Ils auront donc osé. Rejeté par une très large majorité du peuple, le projet de réforme des retraites du gouvernement lui aura été imposé à coup de 49.3 en contournant éhontément la procédure législative, survivant de justesse à une motion de censure transpartisane. Malgré les plus fortes mobilisations de ces dernières décennies, malgré un front syndical uni, malgré un mouvement de contestation qui gagne toujours plus de secteurs en intensifiant chaque jour les blocages, l’exécutif a choisi de s’entêter dans son mépris et de poursuivre ses politiques de violences sociales d’une ampleur inouïe.
Les travailleuses et les travailleurs qui voient s’assombrir leur avenir ont une fois de plus l’occasion de constater la lâcheté de l’occupant de l’Élysée, “Emmanuel Macron, président des patrons”, des privilégiés, des propriétaires, des fortunés, des rentiers, des profiteurs de crises. De toute évidence élu grâce aux voix de celles et ceux qui refusaient d’ajouter aux prédations du libéralisme bourgeois le tournant du fascisme, le chef de l’État démontre une nouvelle fois qu’il n’écoute pas le peuple, qu’il reste sourd à la rue. Cette dernière le lui a déjà rendu par le passé ; elle le fait aujourd’hui de nouveau.

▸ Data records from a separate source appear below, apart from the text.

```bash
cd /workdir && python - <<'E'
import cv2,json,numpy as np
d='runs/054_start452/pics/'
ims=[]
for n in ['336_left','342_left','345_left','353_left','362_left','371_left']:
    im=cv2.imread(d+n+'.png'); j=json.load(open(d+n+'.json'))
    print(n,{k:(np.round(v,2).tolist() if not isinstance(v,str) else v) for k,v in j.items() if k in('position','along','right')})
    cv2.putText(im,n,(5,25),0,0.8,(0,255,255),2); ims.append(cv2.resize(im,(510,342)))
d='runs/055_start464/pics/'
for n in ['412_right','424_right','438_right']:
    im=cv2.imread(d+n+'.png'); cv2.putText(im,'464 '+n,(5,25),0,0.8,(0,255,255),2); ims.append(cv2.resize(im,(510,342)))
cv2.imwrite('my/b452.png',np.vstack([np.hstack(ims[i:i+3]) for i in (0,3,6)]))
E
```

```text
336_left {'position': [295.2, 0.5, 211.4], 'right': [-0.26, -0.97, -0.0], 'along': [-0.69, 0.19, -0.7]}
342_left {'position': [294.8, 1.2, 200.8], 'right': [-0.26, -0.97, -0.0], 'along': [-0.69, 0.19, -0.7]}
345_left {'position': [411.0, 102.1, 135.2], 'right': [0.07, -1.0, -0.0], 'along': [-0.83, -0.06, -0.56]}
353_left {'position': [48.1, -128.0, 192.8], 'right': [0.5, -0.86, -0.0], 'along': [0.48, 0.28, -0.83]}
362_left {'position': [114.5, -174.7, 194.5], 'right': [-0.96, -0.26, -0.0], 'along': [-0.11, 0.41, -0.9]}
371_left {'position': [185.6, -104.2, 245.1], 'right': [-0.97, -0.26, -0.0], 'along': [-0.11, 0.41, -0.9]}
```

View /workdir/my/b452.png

La violence physique pour appuyer la violence sociale
Le contexte choisi pour avancer les pions de cette réforme injuste est une preuve éclatante du cynisme qui prévaut chez le pouvoir en place. Le peuple voit ses droits se réduire au sortir d’une longue crise sanitaire durant laquelle les salariées et les salariés les plus précaires et les plus exposés auront tenu seuls le pays, n’ayant pas le luxe de rester calfeutrés chez eux derrière le confort d’un bureau : travailleuses et travailleurs de la santé, de la distribution, des transports, de l’énergie, ou encore, déjà, du ramassage des déchets. Ces nouvelles attaques antisociales interviennent par ailleurs après les mobilisations déjà intenses de l’an dernier pour l’augmentation des salaires, pour une juste distribution des richesses, alors que l’inflation dépossède toujours plus les foyers qui voient leur niveau de vie reculer à marche forcée.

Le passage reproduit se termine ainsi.